Il s'agit d'un aspect parmi d'autres de cette crise, qui compte de nombreuses facettes. On a pu observer que le comportement de certains grands acteurs financiers n'était pas facile à contrôler. L'intérêt dans lequel ils agissent n'est pas toujours évident. Et il est délicat d'appréhender la raison pour laquelle des produits financiers un peu obscurs, comme les subprimes, ont pu trouver preneur...



La rémunération des traders a aussi été critiquée. Quelle est votre appréciation ?

Avec mes collègues Bruno Biais, Guillaume Plantin, Jean-Charles Rochet et Stéphane Villeneuve, nous avons développé des modèles dynamiques du comportement des dirigeants d'une entreprise, qui peuvent aussi s'appliquer aux traders ou encore à la gestion des risques industriels.

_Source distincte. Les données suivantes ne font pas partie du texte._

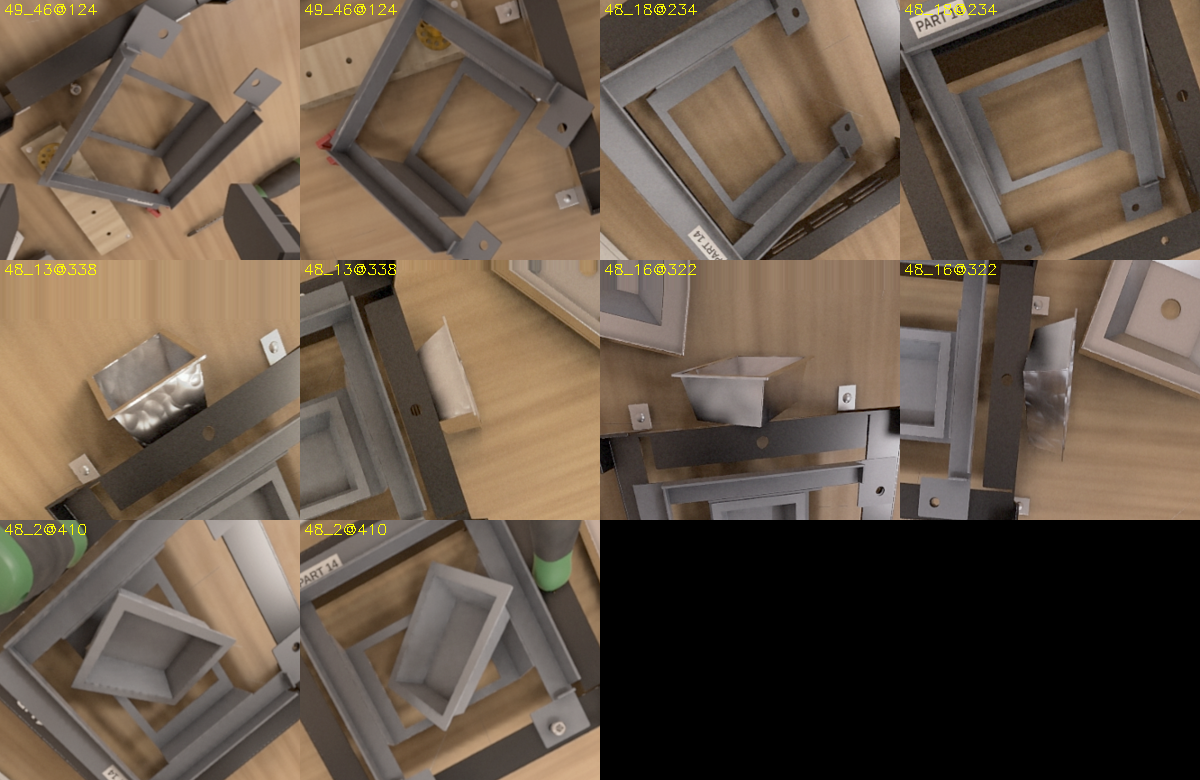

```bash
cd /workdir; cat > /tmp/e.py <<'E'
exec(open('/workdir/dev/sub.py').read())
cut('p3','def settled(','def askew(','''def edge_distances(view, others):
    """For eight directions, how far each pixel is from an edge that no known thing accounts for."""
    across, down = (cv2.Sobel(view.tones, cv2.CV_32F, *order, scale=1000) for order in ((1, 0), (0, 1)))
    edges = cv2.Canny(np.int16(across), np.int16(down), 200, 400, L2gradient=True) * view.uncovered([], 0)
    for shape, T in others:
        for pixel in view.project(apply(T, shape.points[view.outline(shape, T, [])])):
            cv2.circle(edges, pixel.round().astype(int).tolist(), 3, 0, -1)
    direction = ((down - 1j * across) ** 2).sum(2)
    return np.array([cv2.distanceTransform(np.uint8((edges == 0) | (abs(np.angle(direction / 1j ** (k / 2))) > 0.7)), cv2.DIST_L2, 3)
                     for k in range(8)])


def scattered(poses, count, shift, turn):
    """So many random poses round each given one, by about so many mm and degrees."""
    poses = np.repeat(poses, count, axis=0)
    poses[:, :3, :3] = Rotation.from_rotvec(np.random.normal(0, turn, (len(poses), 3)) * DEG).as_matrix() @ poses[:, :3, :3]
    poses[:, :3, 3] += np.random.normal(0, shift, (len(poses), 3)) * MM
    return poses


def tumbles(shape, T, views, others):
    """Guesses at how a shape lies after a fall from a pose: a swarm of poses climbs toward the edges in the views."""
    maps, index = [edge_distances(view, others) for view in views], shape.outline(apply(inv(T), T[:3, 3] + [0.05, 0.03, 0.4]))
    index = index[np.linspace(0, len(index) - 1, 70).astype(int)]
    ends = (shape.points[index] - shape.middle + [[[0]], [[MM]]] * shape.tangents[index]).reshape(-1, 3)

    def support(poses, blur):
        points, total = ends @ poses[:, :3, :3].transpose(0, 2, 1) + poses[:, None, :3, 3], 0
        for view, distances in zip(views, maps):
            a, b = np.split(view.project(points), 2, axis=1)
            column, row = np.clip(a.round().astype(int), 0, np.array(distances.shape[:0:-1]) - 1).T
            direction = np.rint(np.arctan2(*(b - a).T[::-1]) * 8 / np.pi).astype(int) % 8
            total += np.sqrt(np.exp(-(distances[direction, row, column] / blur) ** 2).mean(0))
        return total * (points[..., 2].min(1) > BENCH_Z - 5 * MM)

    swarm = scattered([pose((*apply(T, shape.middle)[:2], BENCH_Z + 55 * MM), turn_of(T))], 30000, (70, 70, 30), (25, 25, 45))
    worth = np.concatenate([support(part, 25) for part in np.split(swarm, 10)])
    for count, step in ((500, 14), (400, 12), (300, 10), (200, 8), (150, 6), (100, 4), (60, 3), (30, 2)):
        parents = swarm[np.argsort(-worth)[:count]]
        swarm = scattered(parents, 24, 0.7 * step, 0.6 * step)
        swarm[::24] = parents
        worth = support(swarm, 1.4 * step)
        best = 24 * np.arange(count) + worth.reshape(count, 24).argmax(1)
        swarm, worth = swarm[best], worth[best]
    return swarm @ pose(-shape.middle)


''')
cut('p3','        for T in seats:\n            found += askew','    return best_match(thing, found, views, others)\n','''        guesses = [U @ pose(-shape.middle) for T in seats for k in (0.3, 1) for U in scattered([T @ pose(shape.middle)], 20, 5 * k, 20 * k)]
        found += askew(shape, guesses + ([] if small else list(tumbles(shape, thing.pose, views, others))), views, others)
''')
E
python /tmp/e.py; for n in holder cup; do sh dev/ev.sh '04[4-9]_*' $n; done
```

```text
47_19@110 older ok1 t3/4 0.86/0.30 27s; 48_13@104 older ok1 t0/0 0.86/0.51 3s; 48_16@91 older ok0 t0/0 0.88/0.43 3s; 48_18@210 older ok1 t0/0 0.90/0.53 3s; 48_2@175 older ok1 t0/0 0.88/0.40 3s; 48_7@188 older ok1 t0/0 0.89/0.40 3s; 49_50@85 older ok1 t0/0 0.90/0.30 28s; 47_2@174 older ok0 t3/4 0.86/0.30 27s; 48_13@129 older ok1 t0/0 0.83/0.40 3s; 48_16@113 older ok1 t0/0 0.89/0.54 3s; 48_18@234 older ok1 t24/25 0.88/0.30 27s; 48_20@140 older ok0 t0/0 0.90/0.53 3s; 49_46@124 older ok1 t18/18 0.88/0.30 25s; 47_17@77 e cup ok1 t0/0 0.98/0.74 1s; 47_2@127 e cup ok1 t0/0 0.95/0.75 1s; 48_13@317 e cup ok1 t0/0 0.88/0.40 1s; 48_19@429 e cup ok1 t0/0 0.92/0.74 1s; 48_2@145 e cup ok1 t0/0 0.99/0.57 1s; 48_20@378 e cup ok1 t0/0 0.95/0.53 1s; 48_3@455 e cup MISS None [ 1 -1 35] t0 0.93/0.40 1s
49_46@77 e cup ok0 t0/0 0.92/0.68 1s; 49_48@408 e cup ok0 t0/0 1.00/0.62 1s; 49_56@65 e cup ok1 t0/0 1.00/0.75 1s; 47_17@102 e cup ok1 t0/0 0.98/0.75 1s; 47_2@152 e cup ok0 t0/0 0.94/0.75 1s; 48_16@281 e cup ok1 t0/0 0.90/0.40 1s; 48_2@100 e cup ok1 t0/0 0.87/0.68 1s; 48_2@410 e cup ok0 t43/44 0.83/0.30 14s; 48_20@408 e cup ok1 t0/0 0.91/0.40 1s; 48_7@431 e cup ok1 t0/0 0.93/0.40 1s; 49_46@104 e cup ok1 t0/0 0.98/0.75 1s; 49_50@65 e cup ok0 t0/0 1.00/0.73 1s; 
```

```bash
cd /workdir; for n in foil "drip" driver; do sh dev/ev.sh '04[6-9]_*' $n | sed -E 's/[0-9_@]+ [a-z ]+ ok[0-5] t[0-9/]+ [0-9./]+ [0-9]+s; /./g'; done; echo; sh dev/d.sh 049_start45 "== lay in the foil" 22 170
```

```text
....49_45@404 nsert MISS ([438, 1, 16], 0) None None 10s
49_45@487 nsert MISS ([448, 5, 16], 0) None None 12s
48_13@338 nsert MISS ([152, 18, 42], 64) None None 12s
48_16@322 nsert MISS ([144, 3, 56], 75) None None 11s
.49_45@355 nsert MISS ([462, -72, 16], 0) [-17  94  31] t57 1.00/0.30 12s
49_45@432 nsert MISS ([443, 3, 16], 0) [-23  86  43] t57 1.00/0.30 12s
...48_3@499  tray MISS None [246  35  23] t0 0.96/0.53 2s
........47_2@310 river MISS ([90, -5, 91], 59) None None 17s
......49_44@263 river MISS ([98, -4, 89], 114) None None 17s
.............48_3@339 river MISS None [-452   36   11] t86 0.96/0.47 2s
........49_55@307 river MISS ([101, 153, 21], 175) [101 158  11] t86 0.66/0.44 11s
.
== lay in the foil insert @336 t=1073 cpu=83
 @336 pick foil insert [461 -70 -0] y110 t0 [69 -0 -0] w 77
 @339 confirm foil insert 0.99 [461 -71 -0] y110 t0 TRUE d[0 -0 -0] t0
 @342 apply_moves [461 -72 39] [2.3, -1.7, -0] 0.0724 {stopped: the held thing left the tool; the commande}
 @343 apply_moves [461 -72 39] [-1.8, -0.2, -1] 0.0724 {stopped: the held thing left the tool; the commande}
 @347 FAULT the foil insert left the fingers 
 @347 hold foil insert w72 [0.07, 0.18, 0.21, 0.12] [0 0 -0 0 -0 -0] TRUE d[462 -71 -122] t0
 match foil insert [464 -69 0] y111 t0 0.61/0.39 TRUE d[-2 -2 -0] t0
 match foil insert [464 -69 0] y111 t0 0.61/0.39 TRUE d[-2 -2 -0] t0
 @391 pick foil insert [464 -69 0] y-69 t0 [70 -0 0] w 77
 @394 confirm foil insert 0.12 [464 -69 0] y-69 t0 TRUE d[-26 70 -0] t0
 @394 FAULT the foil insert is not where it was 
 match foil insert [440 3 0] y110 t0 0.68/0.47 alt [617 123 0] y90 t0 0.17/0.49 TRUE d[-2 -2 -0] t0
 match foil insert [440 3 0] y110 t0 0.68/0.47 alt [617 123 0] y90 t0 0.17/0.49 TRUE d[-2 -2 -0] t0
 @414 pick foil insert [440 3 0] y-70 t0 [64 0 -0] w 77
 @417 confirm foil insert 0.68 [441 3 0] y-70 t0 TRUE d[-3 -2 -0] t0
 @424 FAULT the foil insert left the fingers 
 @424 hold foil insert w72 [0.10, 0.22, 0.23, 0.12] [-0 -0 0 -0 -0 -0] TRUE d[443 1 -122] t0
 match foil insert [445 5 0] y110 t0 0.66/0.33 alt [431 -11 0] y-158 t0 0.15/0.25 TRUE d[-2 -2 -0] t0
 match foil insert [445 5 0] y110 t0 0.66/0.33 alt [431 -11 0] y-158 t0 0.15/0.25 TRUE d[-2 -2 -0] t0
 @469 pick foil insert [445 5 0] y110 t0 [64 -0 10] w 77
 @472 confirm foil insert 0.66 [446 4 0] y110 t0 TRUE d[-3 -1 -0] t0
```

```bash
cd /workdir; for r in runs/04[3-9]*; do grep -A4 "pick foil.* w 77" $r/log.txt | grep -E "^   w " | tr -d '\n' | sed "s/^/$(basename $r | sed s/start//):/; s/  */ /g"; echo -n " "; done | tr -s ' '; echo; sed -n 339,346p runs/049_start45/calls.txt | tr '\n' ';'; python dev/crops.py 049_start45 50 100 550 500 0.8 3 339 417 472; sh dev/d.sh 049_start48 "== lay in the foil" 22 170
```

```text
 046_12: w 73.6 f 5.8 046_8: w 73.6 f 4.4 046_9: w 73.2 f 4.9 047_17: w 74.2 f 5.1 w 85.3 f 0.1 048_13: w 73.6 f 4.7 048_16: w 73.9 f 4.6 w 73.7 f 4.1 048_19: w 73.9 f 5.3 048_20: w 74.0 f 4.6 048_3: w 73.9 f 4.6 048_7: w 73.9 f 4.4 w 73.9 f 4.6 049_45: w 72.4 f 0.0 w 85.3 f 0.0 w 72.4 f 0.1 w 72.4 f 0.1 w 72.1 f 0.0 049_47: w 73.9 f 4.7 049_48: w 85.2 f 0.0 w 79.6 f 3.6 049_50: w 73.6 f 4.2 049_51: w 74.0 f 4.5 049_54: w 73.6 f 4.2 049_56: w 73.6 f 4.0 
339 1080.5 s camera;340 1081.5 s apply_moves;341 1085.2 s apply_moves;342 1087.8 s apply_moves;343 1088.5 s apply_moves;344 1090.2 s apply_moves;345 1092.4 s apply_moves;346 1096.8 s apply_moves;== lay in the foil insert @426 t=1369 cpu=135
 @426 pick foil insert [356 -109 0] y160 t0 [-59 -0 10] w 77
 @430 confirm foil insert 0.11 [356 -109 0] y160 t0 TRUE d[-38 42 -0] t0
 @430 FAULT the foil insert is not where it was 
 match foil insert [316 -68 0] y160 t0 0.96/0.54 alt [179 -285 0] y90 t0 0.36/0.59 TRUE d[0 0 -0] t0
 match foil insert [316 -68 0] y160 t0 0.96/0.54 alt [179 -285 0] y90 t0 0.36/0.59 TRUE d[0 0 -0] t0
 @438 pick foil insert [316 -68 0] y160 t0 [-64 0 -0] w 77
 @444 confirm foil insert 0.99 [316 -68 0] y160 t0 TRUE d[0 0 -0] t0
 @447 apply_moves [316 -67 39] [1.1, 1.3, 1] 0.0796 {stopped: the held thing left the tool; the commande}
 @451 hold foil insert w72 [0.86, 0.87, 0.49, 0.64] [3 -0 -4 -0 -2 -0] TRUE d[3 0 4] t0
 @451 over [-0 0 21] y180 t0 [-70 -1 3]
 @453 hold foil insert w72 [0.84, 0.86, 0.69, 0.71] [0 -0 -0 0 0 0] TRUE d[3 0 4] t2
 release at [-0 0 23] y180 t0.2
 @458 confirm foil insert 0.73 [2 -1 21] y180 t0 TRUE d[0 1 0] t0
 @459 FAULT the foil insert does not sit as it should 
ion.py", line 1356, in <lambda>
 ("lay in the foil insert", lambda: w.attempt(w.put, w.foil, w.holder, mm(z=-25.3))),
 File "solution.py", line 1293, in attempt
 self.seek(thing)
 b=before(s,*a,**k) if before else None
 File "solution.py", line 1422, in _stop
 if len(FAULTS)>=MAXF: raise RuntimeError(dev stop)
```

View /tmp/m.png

Les managers peuvent soit prendre des décisions optimales pour l'entreprise, soit ne pas faire d'effort en ce sens, et en tirer des bénéfices privés contraires à ses intérêts.

Le problème est qu'il est en général très difficile de mesurer les efforts consentis par les managers et de distinguer la part de la chance de celle du talent.



Qu'en déduisez-vous ?

Il paraît optimal de baser ces rémunérations sur des indicateurs de la performance à long terme ou, pour le dire autrement, de la performance cumulée de l'entreprise : par exemple, des bonus ne doivent être consentis qu'en cas de bons résultats soutenus sur une période suffisamment longue. Et ils doivent être suspendus si la performance de l'entreprise se détériore.

Il ne suffit pas seulement d'étaler les versements ! Il faut aussi que les règles soient claires et que l'on ne revienne pas sur les modalités prévues dans les contrats. Cela suppose une véritable intervention publique.



Les modèles mathématiques sont aujourd'hui remis en cause dans cette crise. Qu'en pensez-vous ?

La finance des manuels repose sur des hypothèses assez héroïques ! Les marchés fonctionneraient parfaitement, il n'y aurait pas de frictions ni de coûts de transactions. Ces hypothèses de concurrence pure et parfaite fournissent un cadre de référence, en décrivant ce qui se passe quand tout va bien. Mon travail est d'examiner ce qui se passe lorsqu'on introduit un grain de sable dans cette belle mécanique : des coûts de transactions, une différence d'information entre les parties prenantes aux transactions, la collusion de différents acteurs...



Les modèles mathématiques restent donc indispensables, selon vous ?

En s'en privant, on perdrait la possibilité de savoir en quoi la situation réelle est différente de celle que prévoit l'économie classique. Mais il faut aussi intégrer d'autres données, comme les interactions stratégiques entre les agents économiques et financiers.

Le plus important, ce ne sont pas les calculs mathématiques mais les concepts sous-jacents. Enfin, nos travaux sont par essence limités. Ils permettent seulement aux décideurs d'interpréter la crise actuelle en confrontant les phénomènes de marchés à différents modèles.

Propos recueillis par Adrien de Tricornot

             L'Institut Europlace de finance

L'objectif de l'Institut Europlace de finance est de développer les synergies entre la recherche française en économie et finance et les professionnels de ce secteur. A l'occasion d'appels à candidatures réguliers, l'Institut participe au financement de travaux de recherche ciblés.

L'Institut attribue, chaque année depuis six ans, des prix de la recherche en finance, destinés à récompenser le meilleur chercheur de moins de 40 ans. Les lauréats précédents ont été Pascal Maenhout (Insead), Nizar Touzi (Polytechnique), Laurent Calvet (HEC) et Thierry Foucault (HEC).

Ce dernier se voit aussi décerner cette année le Prix du meilleur article de recherche en finance, pour deux de ses articles publiés en 2008, arrivés premiers ex-æquo après vote du jury. Ces travaux portent sur la concurrence entre places financières et, notamment, l'impact de l'émergence de nouvelles plates-formes électroniques.

L'Institut a aussi attribué le Prix de l'article de recherche d'actualité à Harald Hau (Insead) pour ses travaux sur le comportement des banques publiques et privées face à la crise et son analyse du rôle de la gouvernance.